From 1992 to 2009, Magalhães worked as carnival designer for the samba school Imperatriz and helped the school to win five of its eight championships, including the first tri-championship in Sambadrome (1999, 2000 and 2001). Under Magalhães
the school realized carnivals such as "The Marquis likes to swing!" (Marquês Que É Marquês Do Saçarico É Freguês! - runner-up in 1993), "Catherine de Medicis in the court of the Tupinambôs and Tabajères" (Catarina De Médicis Na Corte Dos Tupinambôs e Tabajeres, the champion in 1994), "Better a donkey to carry me around than a camel to knock me down ... there in Ceará" (Mais vale um jegue que me carregue do que um camelo que me derrube… lá no Ceará!, champion in 1995), "Leopoldina, Empress of Brazil" (Imperatriz Leopoldinense honrosamente apresenta: Leopoldina, a Imperatriz do Brasil, runner-up in 1996), "Mr Cabral was the one who, on 22 April, two months after Carnival, discovered Brazil" (Quem Descobriu O Brasil, Foi Seu Cabral, No Dia 22 De Abril, Dois Meses Depois Do Carnaval, champion in 2000), "Breazail" (Breazail, 5th place in 2004), "A crazy fabulistic confusion" (Uma delirante confusão fabulística, 4th place in 2005) and "John and the Marias" (João e Marias - 6th place in 2008), among others, establishing herself, with five titles won, as the greatest champion of the Sambadrome and one of the most important contemporary Brazilian artists.

In 2007 Magalhães created the opening show of the Pan American Games in Rio de Janeiro for which she would receive in the following year the most important award in the television world, the Emmy Award for best costumes.

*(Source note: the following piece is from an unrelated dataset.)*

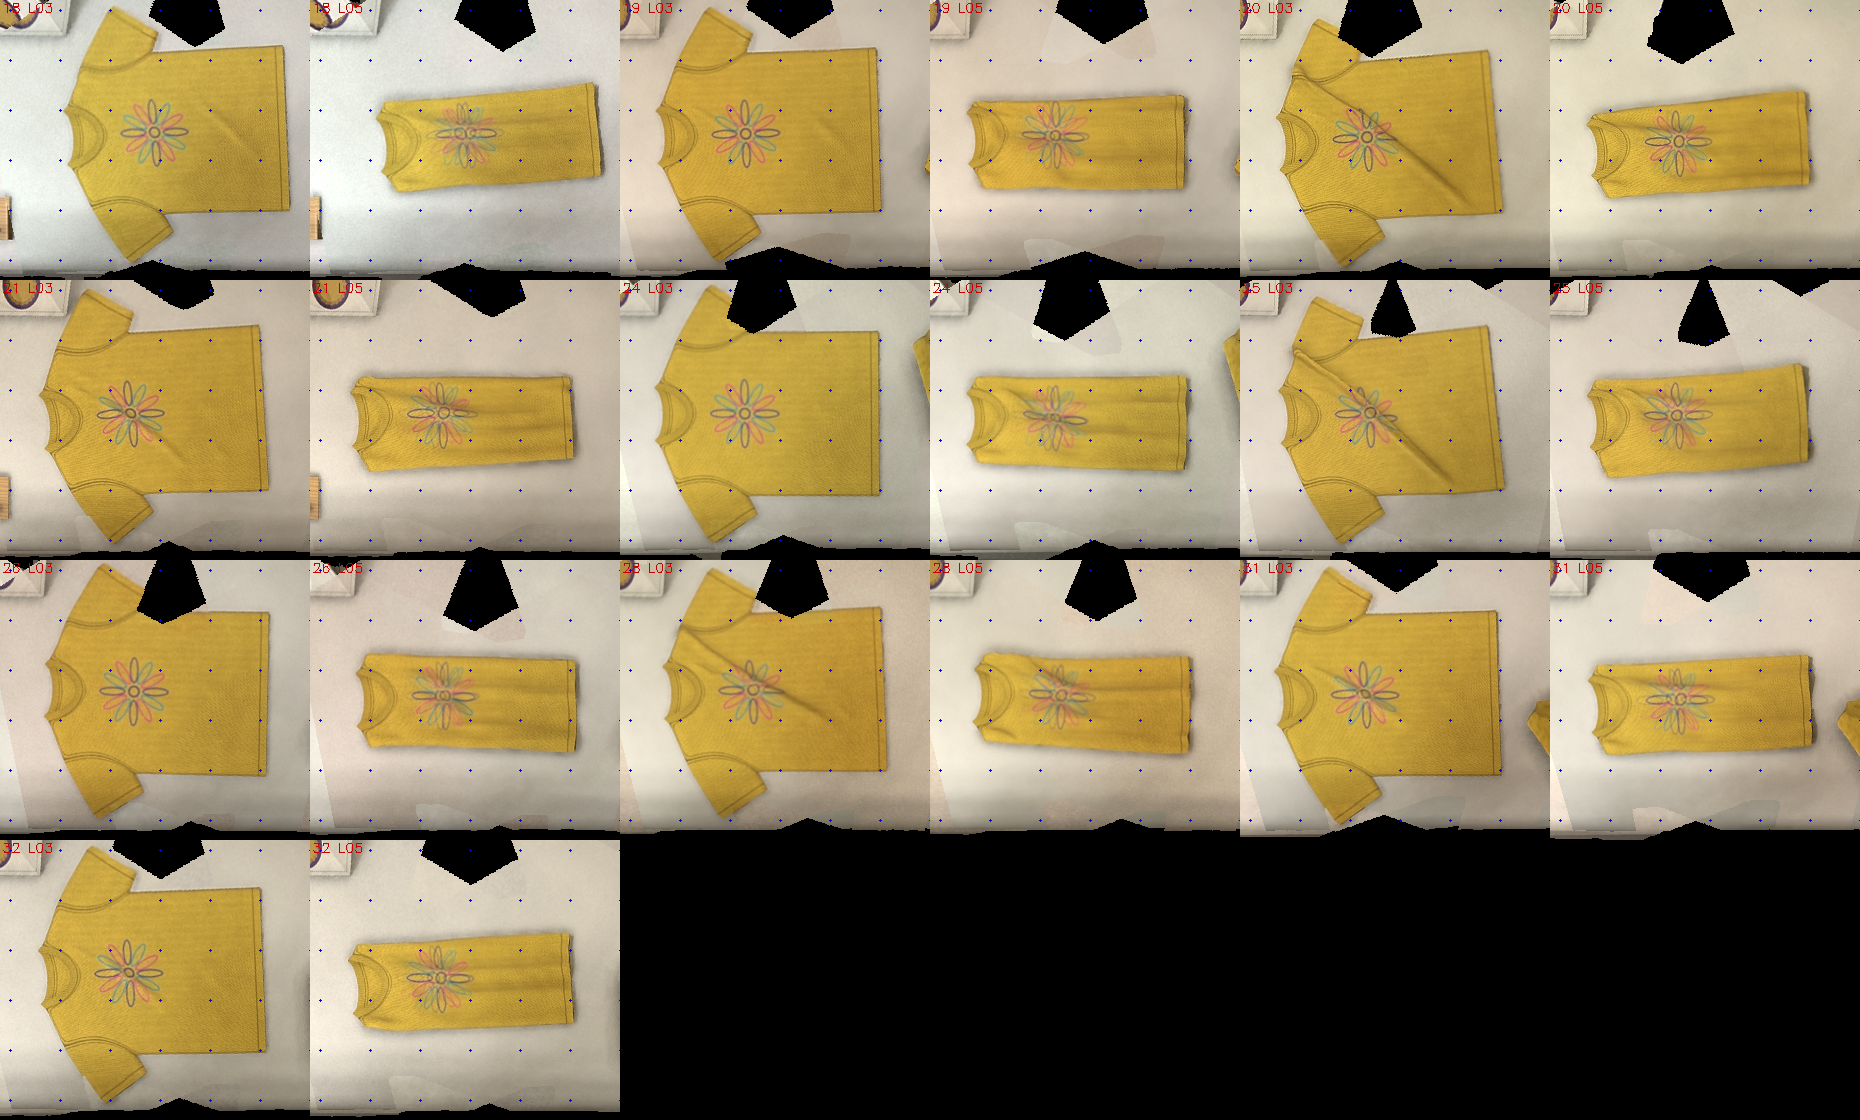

In 2010, Magalhães left Imperatriz and worked as carnival designer for União da Ilha, keeping the school in the special group of Rio de Janeiro's samba schools parade, despite the modest 11th place in the contest. She continued to work with Vila Isabel.

In 2013, she won another carnival, this time by Vila Isabel, with the theme "A Vila Sings Brazil, world's breadbasket - water in the beans that came another" (A Vila canta o Brasil, celeiro do mundo - água no feijão que chegou mais um).

In Magalhães created the 2016 Summer Olympics closing ceremony. She died on 25 July 2024, at the age of 77.